If, then, Mr. Campbell sinned in chastening his thoughts and language too much, how insufferable, how unnatural would it be in Mr. Curran to do so, having a license in yielding to the untamed energies of his nature, of which the poet could never avail himself. And yet the critic in the Quarterly grants the license to the poet, and takes it from the orator. This, surely, is criticism with a vengeance. Who was the greater orator, Cicero or Demosthenes? To the absence of that " chastened and temperate description" of eloquence" to which alone," says the critic, "in the advanced state of our national taste, we can reconcile ourselves," Cicero was inferior, only because he possessed this "chastened" taste in too high a degree, and he would be beyond all comparison inferior to Demosthenes, were his eloquence of so "temperate a description" as the critic would have it to be.

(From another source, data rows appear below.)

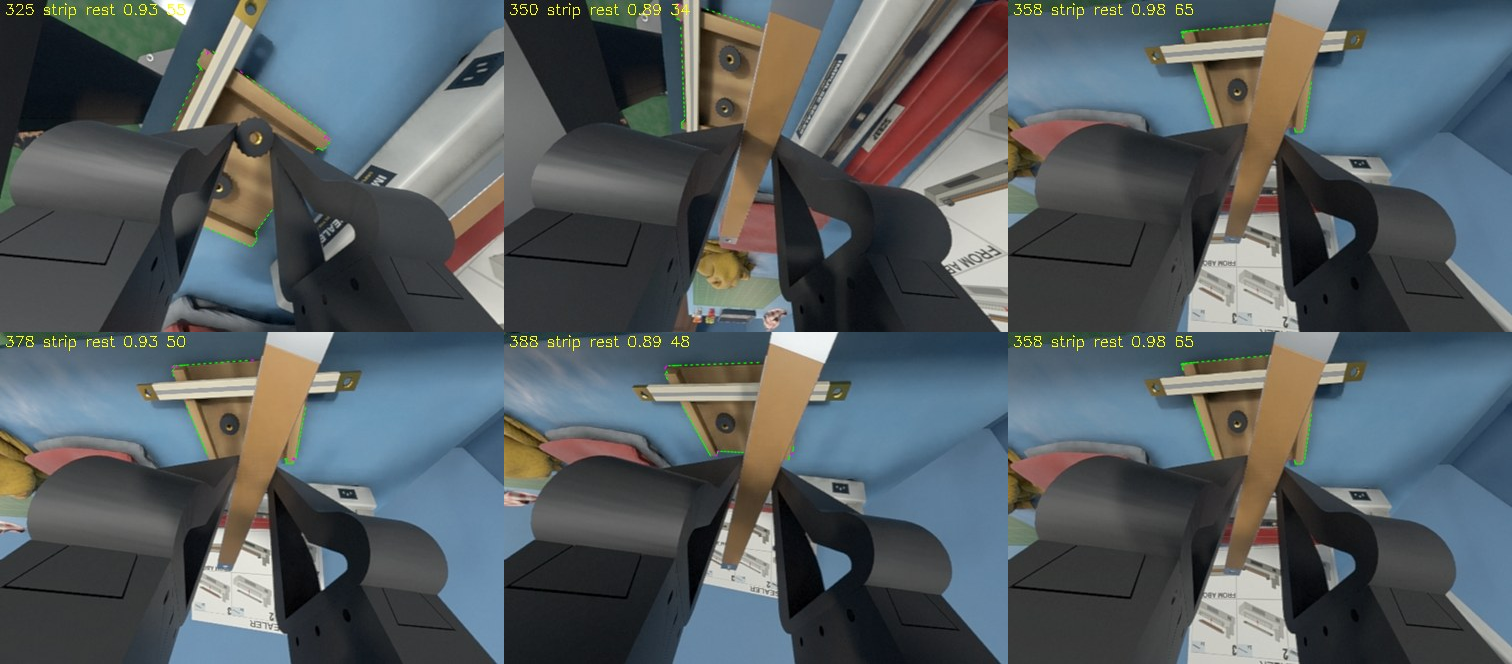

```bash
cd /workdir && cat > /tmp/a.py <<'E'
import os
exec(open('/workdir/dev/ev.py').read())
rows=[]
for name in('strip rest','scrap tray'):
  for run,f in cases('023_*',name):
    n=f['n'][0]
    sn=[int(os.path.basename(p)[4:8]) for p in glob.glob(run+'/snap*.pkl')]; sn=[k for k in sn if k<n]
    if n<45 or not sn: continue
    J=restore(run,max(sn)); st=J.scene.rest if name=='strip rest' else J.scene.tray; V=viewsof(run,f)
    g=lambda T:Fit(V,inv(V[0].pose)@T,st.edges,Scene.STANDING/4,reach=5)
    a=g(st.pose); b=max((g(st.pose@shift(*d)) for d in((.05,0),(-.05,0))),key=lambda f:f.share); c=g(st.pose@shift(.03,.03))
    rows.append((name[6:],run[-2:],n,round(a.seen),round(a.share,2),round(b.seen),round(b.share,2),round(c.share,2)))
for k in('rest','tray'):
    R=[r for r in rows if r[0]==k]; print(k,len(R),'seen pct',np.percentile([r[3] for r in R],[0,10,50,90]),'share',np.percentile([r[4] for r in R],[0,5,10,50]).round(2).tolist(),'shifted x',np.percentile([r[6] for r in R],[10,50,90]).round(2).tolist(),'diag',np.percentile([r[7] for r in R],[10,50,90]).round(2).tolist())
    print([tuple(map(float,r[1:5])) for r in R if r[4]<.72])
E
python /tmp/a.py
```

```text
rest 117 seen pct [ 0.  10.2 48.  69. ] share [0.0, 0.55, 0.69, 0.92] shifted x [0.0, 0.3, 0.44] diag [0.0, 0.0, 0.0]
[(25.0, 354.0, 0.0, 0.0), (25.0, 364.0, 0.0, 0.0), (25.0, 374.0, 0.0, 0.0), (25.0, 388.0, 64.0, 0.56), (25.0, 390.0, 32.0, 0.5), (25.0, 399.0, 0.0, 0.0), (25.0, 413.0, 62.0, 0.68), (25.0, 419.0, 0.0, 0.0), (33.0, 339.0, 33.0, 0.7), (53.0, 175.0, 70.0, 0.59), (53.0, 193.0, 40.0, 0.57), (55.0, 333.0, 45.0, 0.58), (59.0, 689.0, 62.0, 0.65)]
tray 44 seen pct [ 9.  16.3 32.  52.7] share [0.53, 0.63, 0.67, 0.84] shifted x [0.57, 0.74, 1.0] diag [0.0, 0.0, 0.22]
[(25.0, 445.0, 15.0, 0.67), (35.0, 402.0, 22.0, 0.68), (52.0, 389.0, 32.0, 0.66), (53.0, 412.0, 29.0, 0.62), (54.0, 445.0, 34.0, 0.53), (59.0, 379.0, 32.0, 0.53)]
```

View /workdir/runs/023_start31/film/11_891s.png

It was far, indeed, from being so temperate, but yet it was more temperate than that of Demosthenes. Cicero had well weighed and examined the whole of what he intended to say before he entered the forum, and could not therefore completely succeed in divesting his speeches of all appearance of art and study; and the traces of art would have been still more visible had he not been really affected and inspired by his subject. Yet this inspiration was not, like that of Demosthenes, pure and unmixed, as vanity, or the love of distinguishing himself above all the orators in Rome, had always a share in the feelings and anxious trepidation of the moment. Demosthenes, on the contrary, was impetuously and irresistibly carried away by the impulse of his feelings: he

thought not of himself. The liberties of his country were all he held dear-all that gave inspiration, conviction, and persuasion to his eloquence, and he consequently kept much farther aloof from that "temperate description of eloquence," which the reviewer can alone reconcile to himself and to the improved taste of the age.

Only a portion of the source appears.